Le romancier et essayiste espagnol s’est éteint à Marrakech le 4 juin. En ces temps où nations et individus se recroquevillent dans la crainte ou la haine, redécouvrons un écrivain délibérément étranger, explorateur jamais satisfait de territoires humains et littéraires, l’exilé d’ici et d’ailleurs.

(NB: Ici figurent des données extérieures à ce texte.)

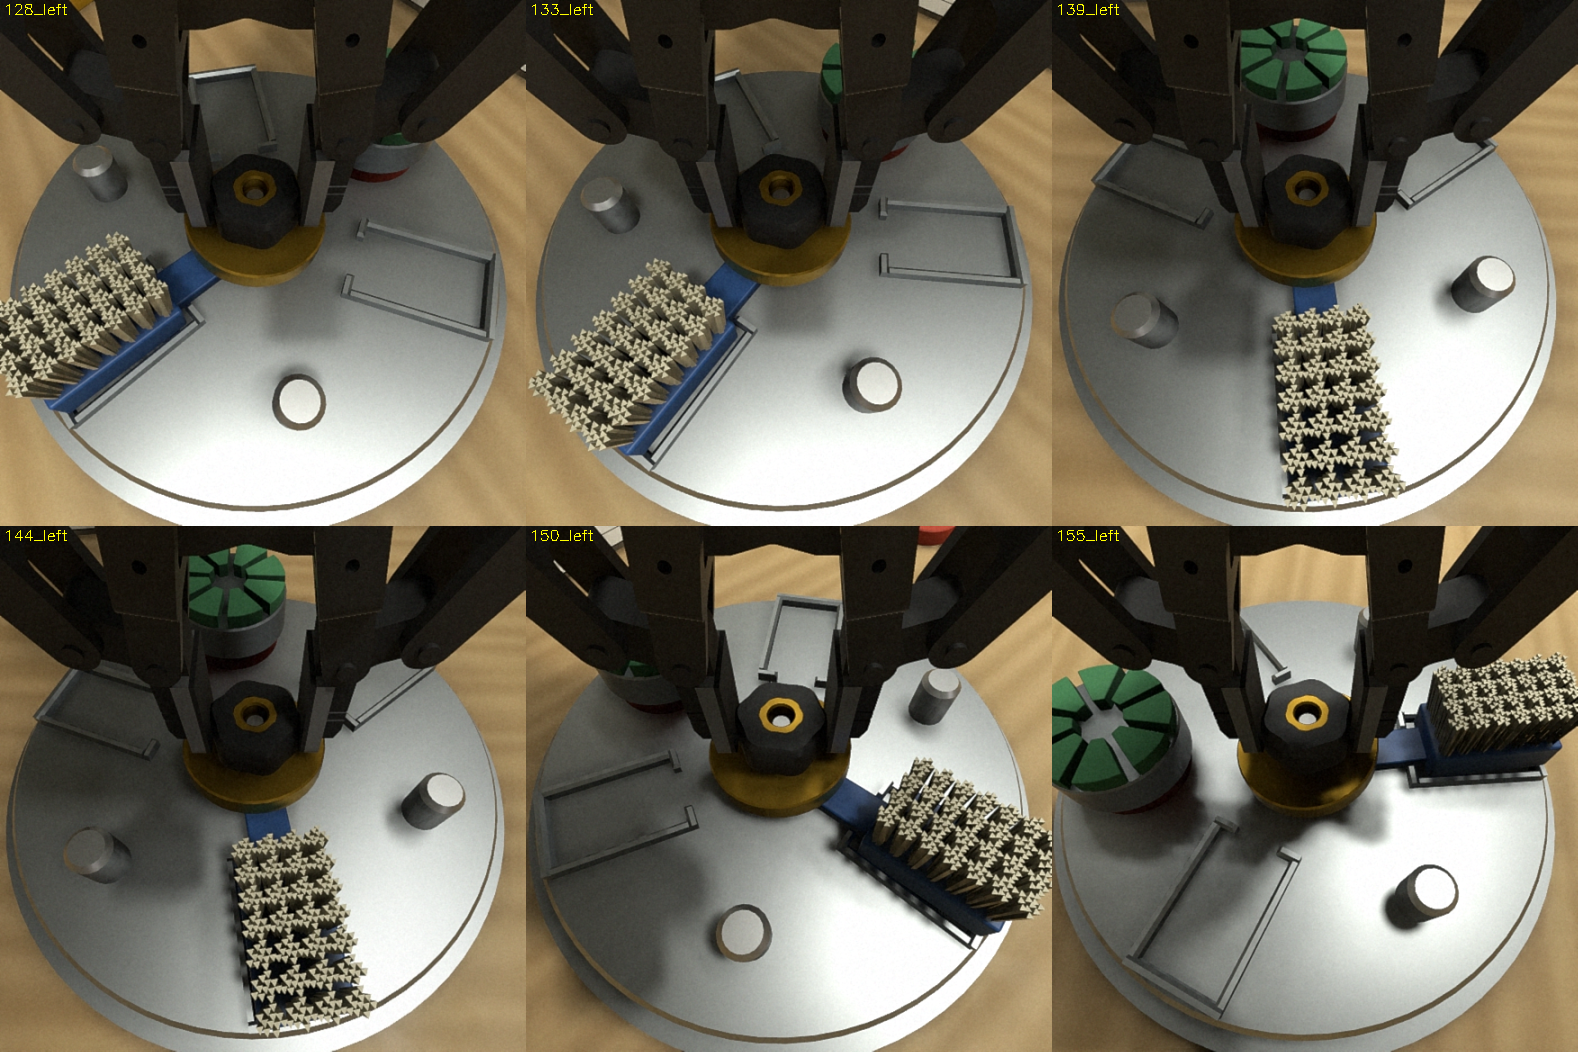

En 1955, âgé de 24 ans, Juan Goytisolo arrive à Paris : il a rendez-vous, chez Gallimard, avec Maurice-Edgar Coindreau, le traducteur de son premier roman Jeux de mains. L’accueille « une jeune femme dorée par le soleil, aux cheveux très courts  », Monique Lange, secrétaire du service des traductions, alors dirigé par Dionys Mascolo. Coup de foudre et de chance : ils s’aimeront, vivront ensemble, grâce à elle il rencontrera Genet, Duras et le groupe de la rue Saint-Benoît. Il s’installe à Paris. En 1970, sur les hauteurs de la forteresse de Tanger, où il vit depuis déjà quelques mois, il observe sa terre natale, l’Espagne aimée et haïe, et rêve de la voir envahie, de nouveau, par des Maures vengeurs et bien plus vivants que ses compatriotes, encore sous l’étouffoir du franquisme désormais en voie d’européanisation, s’adaptant au capitalisme consumériste et à l’hédonisme touristique. En 2002, dans sa maison de Marrakech, il doit affronter la disparition de Monique Lange et le vieillissement – mais ses pas, encore et encore, le conduisent à la place Jemaa el-Fna : il s’est battu pour qu’elle soit inscrite au patrimoine culturel immatériel de l’humanité et il peut y écouter les conteurs et les poètes, y observer l’incessant chamboulement quotidien de la vie des humbles. De retour entre ses murs intimes, il peut se replonger dans les livres aimés, lire encore les poèmes des mystiques soufis, suivre en riant les aventures de Don Quichotte ou de la Célestine – et il peut aussi écrire encore, avant que « le rideau tombe ». Durant toutes ces années, son œuvre n’aura cessé de grossir, explorant de nouvelles voies, atteignant toujours davantage de lecteurs, dans de nombreuses langues : une vingtaine de romans, une vingtaine de recueils d’essais, de nombreux articles, deux volumes d’autobiographie… Il aura arpenté Paris, New York et Istanbul, métropoles qu’il lit comme on lit des romans, explorant et cartographiant leurs marges où palpite et résiste la vie. Mais, témoin et accusateur à la fois, il aura également fait l’expérience de lieux martyrs, en Algérie, en Tchétchénie, en Palestine, à Sarajevo…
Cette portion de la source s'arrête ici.